I thought Ma would jump to her charge's defense, but instead she seemed to weigh my comment. “She was, somewhat. They were the sort of shenanigans you'd see from the girls on the lane, sneaking out to nightclubs and such. But it was more than that. It was like she was trying to prove something to her father. There he'd gone to all that time and money to give her the place in society he'd never had. But all she wanted was to prove she could make herself from nothing, like him.
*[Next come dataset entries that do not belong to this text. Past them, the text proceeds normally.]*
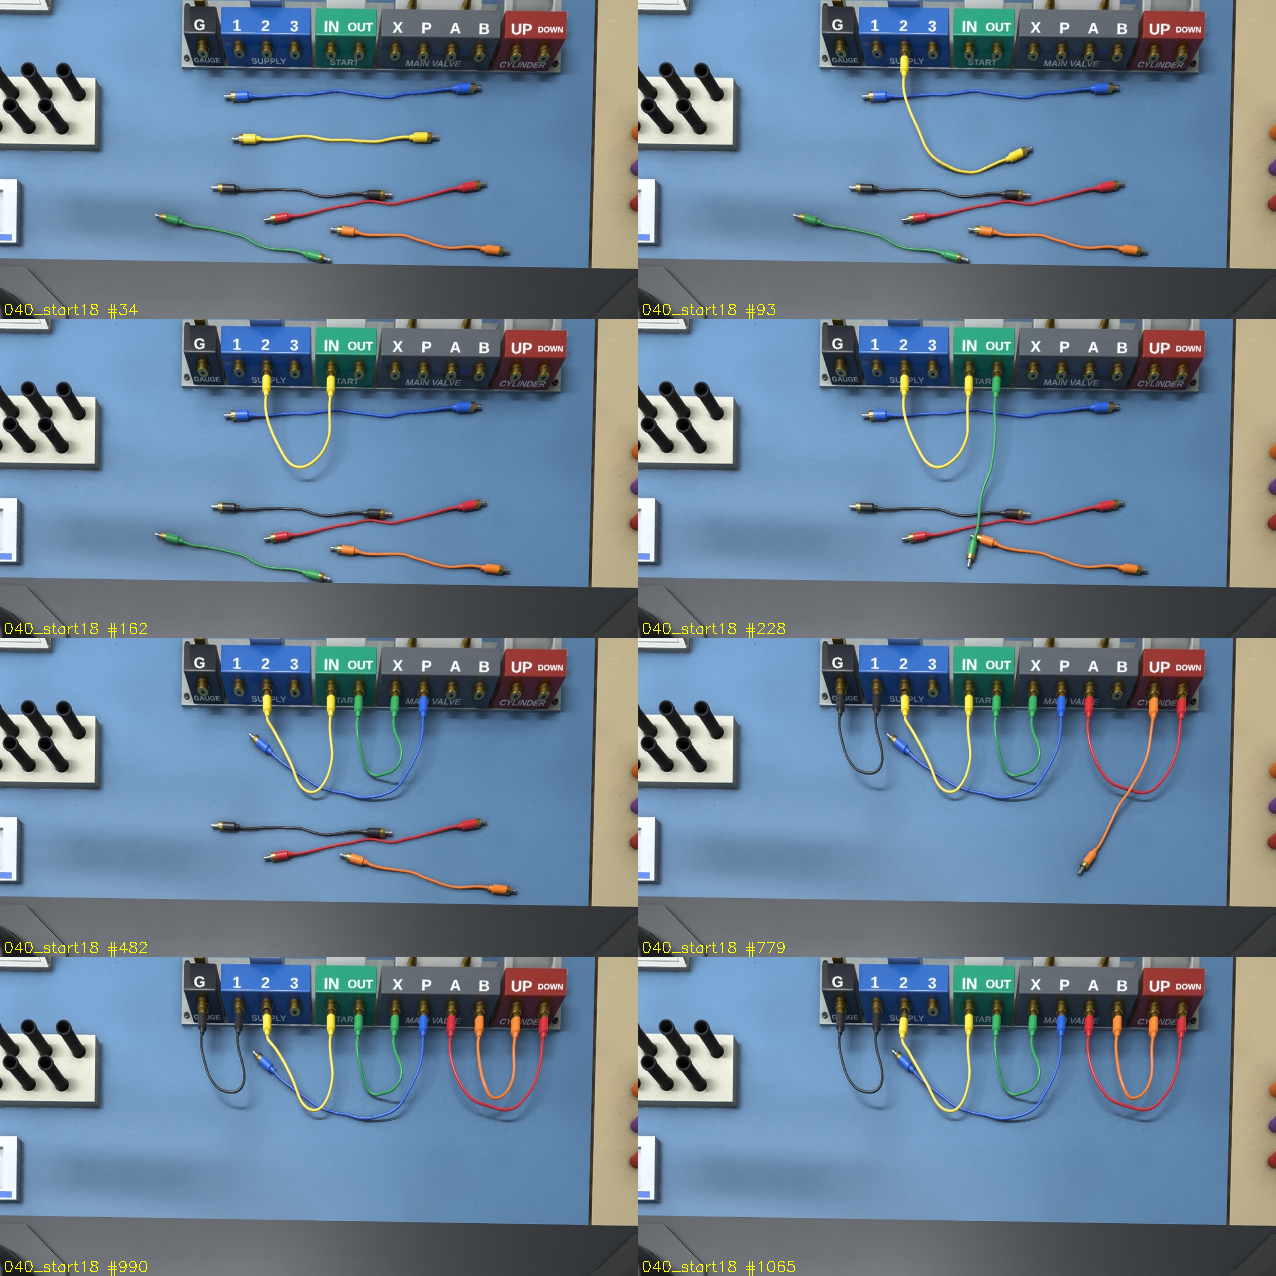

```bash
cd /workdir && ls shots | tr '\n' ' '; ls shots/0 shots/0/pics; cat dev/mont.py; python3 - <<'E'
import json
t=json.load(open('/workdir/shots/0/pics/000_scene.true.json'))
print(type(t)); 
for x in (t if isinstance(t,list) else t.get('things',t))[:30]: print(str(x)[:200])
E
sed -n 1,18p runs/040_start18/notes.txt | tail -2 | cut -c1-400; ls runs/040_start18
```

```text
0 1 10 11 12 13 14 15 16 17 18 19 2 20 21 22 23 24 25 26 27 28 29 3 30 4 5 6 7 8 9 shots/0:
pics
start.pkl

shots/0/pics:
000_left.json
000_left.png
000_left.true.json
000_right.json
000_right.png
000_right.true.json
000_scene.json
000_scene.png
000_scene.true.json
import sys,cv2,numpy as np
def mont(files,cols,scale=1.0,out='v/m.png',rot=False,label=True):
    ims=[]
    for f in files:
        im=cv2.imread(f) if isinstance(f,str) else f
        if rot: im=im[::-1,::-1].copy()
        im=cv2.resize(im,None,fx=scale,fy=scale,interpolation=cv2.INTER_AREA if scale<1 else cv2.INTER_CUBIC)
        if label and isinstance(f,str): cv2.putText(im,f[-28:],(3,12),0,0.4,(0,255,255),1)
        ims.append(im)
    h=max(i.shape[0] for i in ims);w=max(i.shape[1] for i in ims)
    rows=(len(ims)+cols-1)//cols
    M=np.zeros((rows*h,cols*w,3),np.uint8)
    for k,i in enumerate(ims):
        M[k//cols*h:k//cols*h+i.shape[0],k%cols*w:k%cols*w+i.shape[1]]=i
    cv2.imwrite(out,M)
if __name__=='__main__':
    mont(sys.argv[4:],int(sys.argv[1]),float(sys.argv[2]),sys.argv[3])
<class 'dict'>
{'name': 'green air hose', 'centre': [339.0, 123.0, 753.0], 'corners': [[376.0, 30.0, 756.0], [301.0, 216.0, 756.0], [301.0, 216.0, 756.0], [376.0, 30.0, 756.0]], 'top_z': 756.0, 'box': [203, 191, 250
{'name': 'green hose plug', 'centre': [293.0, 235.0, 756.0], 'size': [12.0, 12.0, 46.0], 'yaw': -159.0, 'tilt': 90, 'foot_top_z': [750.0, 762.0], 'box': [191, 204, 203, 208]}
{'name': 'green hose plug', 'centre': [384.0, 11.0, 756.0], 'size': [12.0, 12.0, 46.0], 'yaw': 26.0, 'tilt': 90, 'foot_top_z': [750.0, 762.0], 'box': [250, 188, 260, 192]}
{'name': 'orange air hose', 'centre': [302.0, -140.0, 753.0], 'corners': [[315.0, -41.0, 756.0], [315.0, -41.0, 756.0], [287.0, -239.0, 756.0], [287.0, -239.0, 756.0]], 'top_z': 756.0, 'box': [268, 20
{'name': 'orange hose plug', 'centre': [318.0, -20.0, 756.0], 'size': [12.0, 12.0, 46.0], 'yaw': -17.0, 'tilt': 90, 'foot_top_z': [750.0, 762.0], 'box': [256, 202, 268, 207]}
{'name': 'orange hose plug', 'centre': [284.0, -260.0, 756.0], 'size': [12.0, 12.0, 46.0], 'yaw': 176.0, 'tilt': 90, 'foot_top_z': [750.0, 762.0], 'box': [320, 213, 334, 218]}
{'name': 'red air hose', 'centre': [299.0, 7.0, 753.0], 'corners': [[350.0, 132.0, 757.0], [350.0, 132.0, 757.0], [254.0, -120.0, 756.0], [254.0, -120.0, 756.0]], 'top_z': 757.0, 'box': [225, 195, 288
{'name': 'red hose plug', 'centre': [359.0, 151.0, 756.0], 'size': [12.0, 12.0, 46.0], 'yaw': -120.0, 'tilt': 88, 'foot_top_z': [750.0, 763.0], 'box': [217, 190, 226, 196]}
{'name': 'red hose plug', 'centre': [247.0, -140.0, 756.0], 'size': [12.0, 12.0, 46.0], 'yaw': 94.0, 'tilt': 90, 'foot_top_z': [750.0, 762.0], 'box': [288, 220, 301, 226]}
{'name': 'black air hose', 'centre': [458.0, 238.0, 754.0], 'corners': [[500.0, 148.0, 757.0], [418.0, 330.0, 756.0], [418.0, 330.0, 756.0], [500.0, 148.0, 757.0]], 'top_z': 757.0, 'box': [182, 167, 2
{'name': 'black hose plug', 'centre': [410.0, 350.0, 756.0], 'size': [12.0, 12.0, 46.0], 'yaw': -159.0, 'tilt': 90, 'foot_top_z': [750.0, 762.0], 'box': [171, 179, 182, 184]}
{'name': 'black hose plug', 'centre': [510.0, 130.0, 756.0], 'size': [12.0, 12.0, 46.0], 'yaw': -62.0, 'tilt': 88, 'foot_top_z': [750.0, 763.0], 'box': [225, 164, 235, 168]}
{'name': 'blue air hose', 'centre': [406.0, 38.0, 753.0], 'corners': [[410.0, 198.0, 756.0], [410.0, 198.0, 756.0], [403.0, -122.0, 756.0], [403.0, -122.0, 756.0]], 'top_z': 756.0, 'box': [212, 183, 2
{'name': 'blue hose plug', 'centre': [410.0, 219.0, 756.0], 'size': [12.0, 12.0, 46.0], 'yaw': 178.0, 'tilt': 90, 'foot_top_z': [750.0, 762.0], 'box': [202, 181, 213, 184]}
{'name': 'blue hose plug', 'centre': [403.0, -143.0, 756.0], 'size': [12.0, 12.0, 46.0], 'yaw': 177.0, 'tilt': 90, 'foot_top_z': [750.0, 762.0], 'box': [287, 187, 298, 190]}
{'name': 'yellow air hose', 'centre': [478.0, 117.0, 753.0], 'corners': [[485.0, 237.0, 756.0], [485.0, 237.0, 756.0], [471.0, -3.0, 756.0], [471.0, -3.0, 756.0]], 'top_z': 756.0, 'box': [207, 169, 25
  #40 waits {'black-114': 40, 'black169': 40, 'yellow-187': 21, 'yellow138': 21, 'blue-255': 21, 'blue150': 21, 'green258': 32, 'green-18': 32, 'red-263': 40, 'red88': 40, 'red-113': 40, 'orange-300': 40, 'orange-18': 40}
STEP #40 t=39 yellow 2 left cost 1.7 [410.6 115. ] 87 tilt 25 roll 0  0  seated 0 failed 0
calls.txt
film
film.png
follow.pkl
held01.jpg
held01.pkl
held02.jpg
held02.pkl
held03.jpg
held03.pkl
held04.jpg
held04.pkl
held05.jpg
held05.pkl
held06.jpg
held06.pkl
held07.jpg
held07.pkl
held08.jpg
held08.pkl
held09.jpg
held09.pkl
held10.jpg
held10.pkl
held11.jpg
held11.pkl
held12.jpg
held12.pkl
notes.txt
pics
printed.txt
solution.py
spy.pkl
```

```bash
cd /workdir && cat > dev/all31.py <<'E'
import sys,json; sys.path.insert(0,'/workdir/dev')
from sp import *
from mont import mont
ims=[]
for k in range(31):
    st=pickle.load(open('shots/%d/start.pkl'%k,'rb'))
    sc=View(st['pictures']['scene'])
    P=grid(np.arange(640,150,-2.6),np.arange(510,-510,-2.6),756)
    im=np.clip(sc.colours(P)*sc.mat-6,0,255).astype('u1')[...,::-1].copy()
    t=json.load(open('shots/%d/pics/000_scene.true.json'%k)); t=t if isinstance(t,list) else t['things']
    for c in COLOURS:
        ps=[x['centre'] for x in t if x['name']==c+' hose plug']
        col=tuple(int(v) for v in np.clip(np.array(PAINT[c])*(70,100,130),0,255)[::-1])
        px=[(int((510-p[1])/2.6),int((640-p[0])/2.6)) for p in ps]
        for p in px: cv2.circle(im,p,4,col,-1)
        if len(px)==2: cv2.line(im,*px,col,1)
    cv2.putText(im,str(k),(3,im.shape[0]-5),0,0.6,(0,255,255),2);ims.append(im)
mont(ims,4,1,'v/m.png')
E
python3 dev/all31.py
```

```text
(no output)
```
“Like the time she told us she was doing charity work at one of the settlements downtown, when really she was working in a sweatshop, learning to sew neckties. ‘Learning the business from the ground up,' she said, before her father put a stop to it. Then she ran off to Paris, living with unsavory types, buying their pictures; she swore they were
worth something. And oh!” Ma laughed again. “The capers! Like the time she dressed like a gypsy woman and stood outside begging money off her father's dinner guests. By the time dessert had been cleared, she burst in, claiming she'd turned the money three times over at the track. This, at a time when her father's company was failing its investors. Oh, Mr. Pritchard was furious!”